Unified Customer Data and a Support Copilot for a Telecom Operator
How Mars Innovation Technology unified a telecom operator scattered customer and service data and deployed a grounded support copilot that agents truly trust.
Representative engagement: a telecom operator with scattered customer, network, and service data
Telecommunications
[Data Platform Launchpad](https://marsinnotech.com/products) | [Enterprise Copilot Launchpad](https://marsinnotech.com/products)
Cloud and data: AWS or Azure | governed data platform (Databricks or Snowflake) | dbt | managed ingestion connectors | data catalog with lineage | semantic layer | role-based and row-level access control AI: retrieval-augmented generation (RAG) | vector database | grounded LLM with source citations | permission-aware retrieval Engineering: Python | SQL | Terraform | GitHub Actions CI/CD Security: IAM with MFA | HashiCorp Vault | encryption at rest and in transit
Data Platform Launchpad
Enterprise Copilot Launchpad10 min
Artificial Intelligence
Date01 Jun 2026
Representative engagement. This case study describes a representative Mars Innovation engagement for a telecom operator. The technical approach, stack, and methodology are exactly how we deliver this work. The client is anonymized and the outcome figures are target outcomes typical of this engagement type, not measured results from a single named client. We replace these with named clients and verified metrics as authorized engagements are published.
The operator held a great deal of valuable data about its customers, its network, and its services, and almost none of it was usable as a whole. It lived in many separate systems, so answering a question that spanned them, the kind of question a support agent faces on every call, meant digging through several tools and stitching the picture together by hand.
The company had tried to build an internal assistant before, hoping to speed up support, and it had failed.
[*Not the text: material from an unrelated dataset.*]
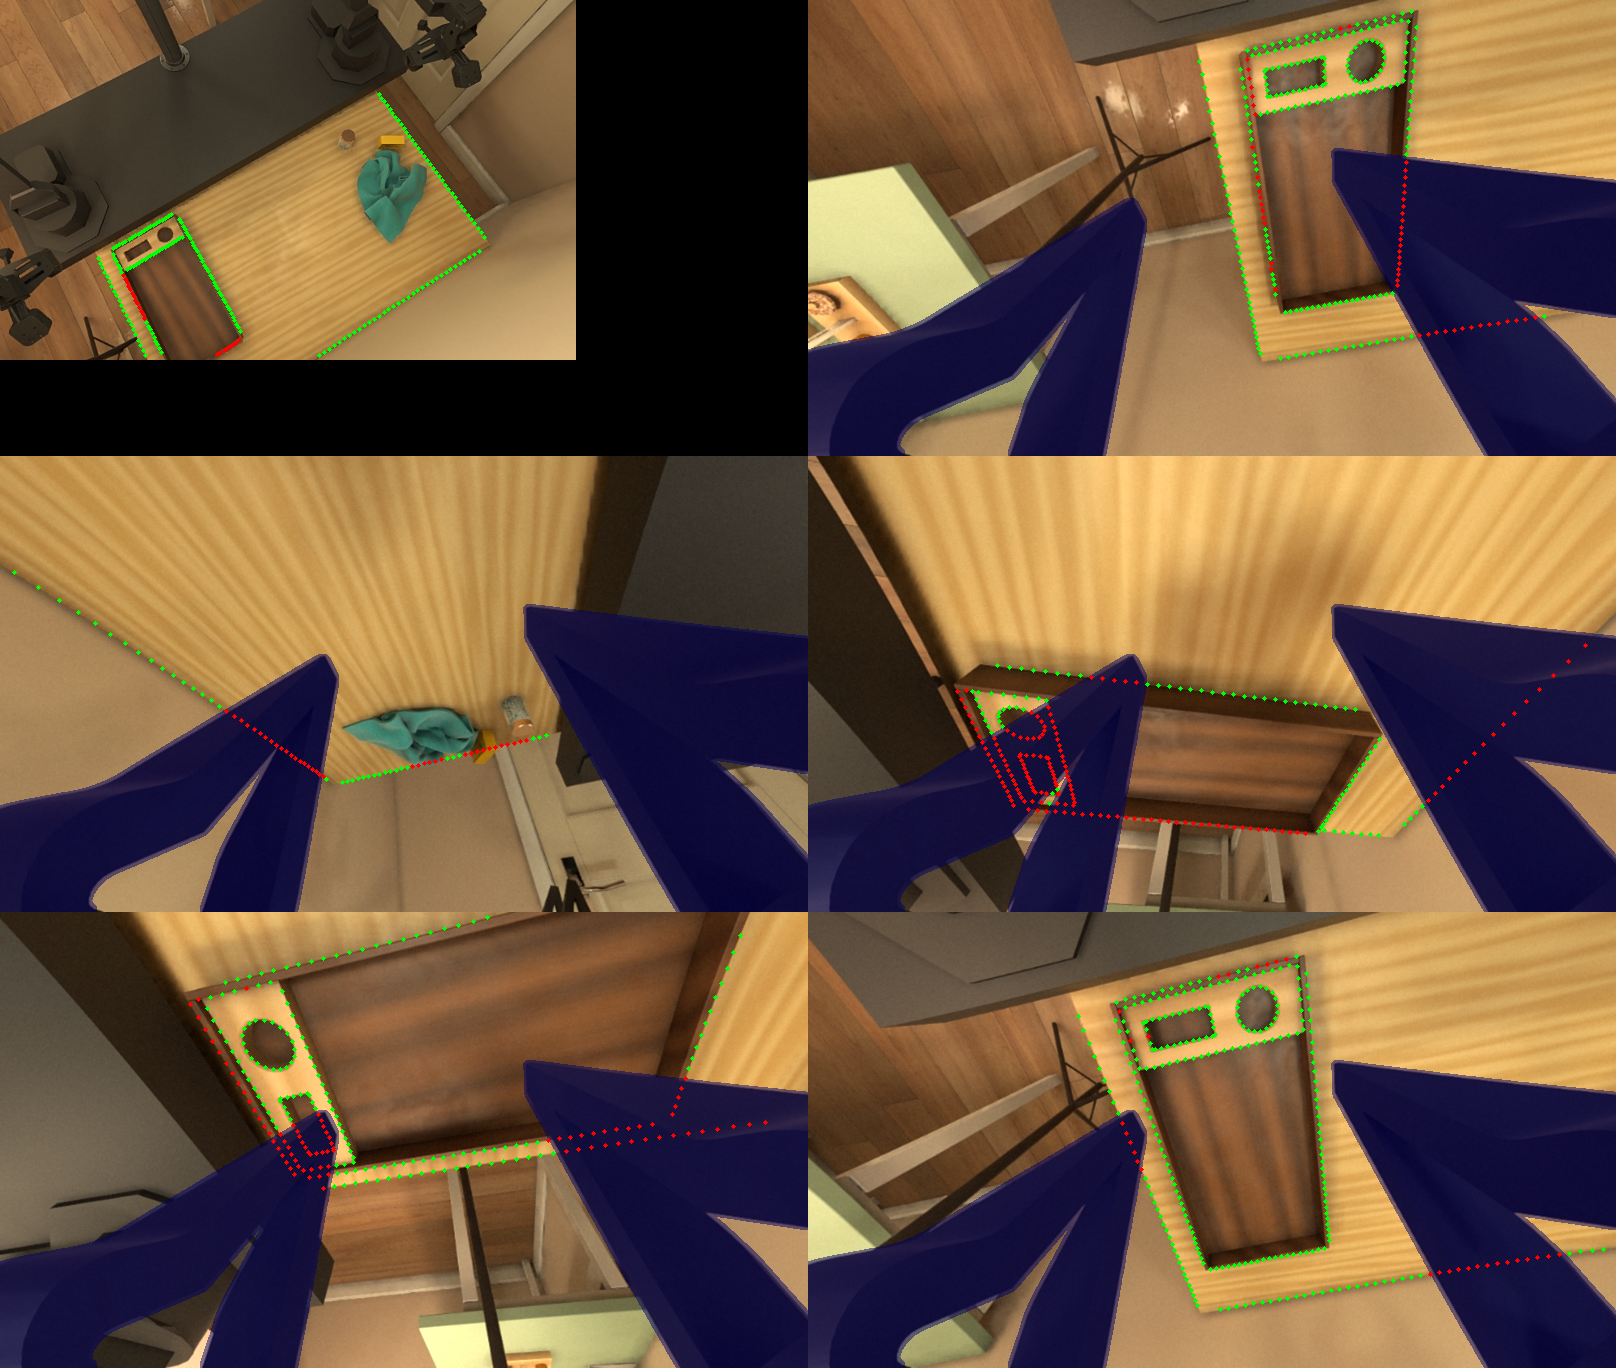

The tool gave confident wrong answers because it could not reach accurate, current information, agents stopped trusting it, and it quietly fell out of use. The leadership correctly suspected the problem was not the AI itself but what sat underneath it.
The purpose of the engagement was to unify the scattered customer and service data into one governed layer with proper permissions, and then deploy a support copilot grounded in that data, one that answered accurately, cited its sources, and respected who was allowed to see what. The aim was a copilot that frontline agents would actually trust and use, not another abandoned tool.
The engagement ran in three fixed-price stages over approximately five months.
Two linked problems. Operationally, customer and service data was so fragmented that resolving a single ticket meant an agent hunting across multiple systems, which was slow for them and frustrating for customers. And the earlier attempt at an internal assistant had failed for the classic reason: it was not connected to clean, current, governed data, so it produced confident wrong answers, lost the agents' trust, and was abandoned.
This is the pattern that separates copilots people use every day from the ones that get quietly shelved. The model is rarely the issue. Access to accurate, current, permission-aware data is. The operator needed the foundation fixed before any assistant could succeed.
Our solution architect designed a staged roadmap that built the trustworthy data foundation first, then grounded the copilot in it.
Stage one, unify and govern. We stood up a governed data platform and consolidated customer, network, and service data from the many separate systems, modeling and reconciling it with dbt so it was consistent and trustworthy. Crucially, we built in a proper permission model with role-based and row-level access control, so the data could be used without exposing what individual users were not allowed to see. A semantic layer and data catalog with lineage made the unified view consistent and traceable.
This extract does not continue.